Brüssel. Immerhin eine Sache wissen die Europäer über Donald Trump: Jener Mann, der am Montag als US-Präsident eingeschworen wird, liebt Zölle. Es sei „das schönste Wort im Wörterbuch“, hatte er im vergangenen Jahr getönt und gleichzeitig gedroht, sie gegen Verbündete in aller Welt zu verhängen, auch gegen die EU, für die die USA der wichtigste Handelspartner darstellt.

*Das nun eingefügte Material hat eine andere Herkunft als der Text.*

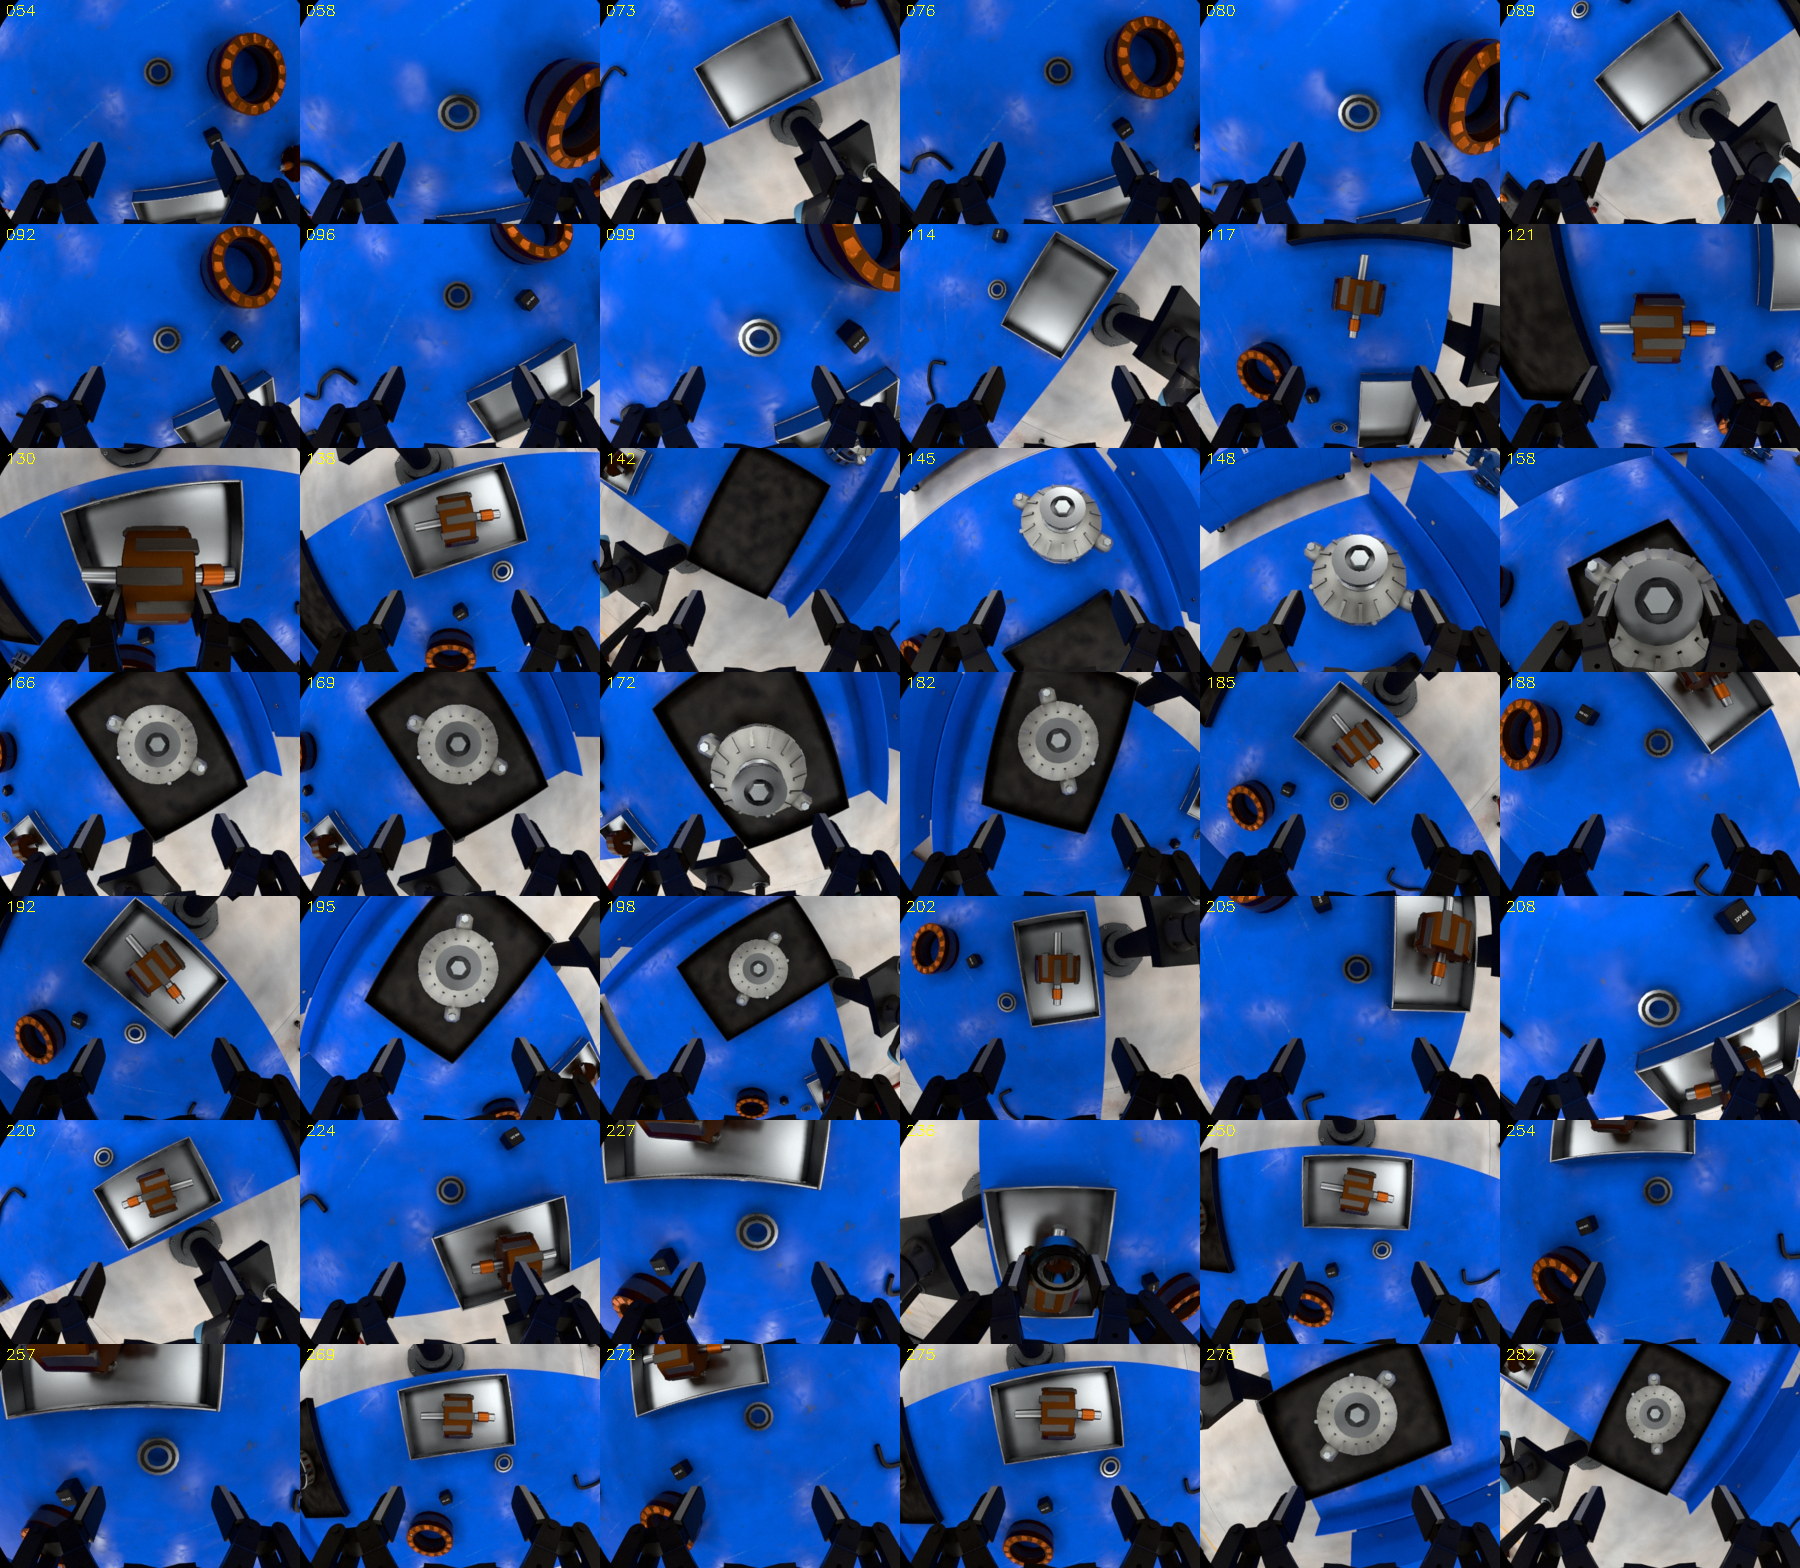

Obwohl die Aussicht auf Sonderabgaben wie ein Damoklesschwert über Brüssel hängt, strahlen die EU-Spitzen – anders als vor acht Jahren, als der Republikaner erstmals ins Weiße Haus einzog – dennoch ein gewisses Selbstbewusstsein aus, zumindest öffentlich. „Wir sind auf alles vorbereitet“, sagte der Vorsitzende des Handelsausschusses im EU-Parlament, Bernd Lange. Würde Washington „zusätzliche illegale Zölle“ gegen die Gemeinschaft verhängen, „sollten wir einen kühlen Kopf bewahren: verhandeln wo möglich, verteidigen wo nötig“, forderte der SPD-Politiker.

In diesem Sinne feilte eine „Taskforce“ in der EU-Kommission monatelang an einem zweistufigen Plan, der vom Prinzip Zuckerbrot und Peitsche geleitet ist. Einerseits will die Gemeinschaft den selbsternannten „Dealmaker“ Trump mit Angeboten der Zusammenarbeit besänftigen. Man könnte ihm etwa in Energiefragen entgegenkommen, ist zu vernehmen, was bedeutet, dass die EU unter Umständen mehr amerikanisches Flüssiggas kaufen würde. Falls die Charmeoffensive ins Leere führt, sei man jedoch gewillt, ebenfalls Zusatzzölle zu verhängen. „Ohne glaubwürdige Vergeltungsmaßnahmen verlieren wir“, sagte Lange. Wie schon während Trumps erster Amtszeit, als die EU von Gegenzöllen auf Harley-Davidson-Motorräder sprach und damit Produkte aus „Trump-Staaten“ anvisierte, wird nun abermals mit der Idee geliebäugelt, gezielt Waren mit Sonderabgaben zu versehen, die vorneweg jene Bundesstaaten träfen, in denen der Republikaner besonders viele Befürworter hat.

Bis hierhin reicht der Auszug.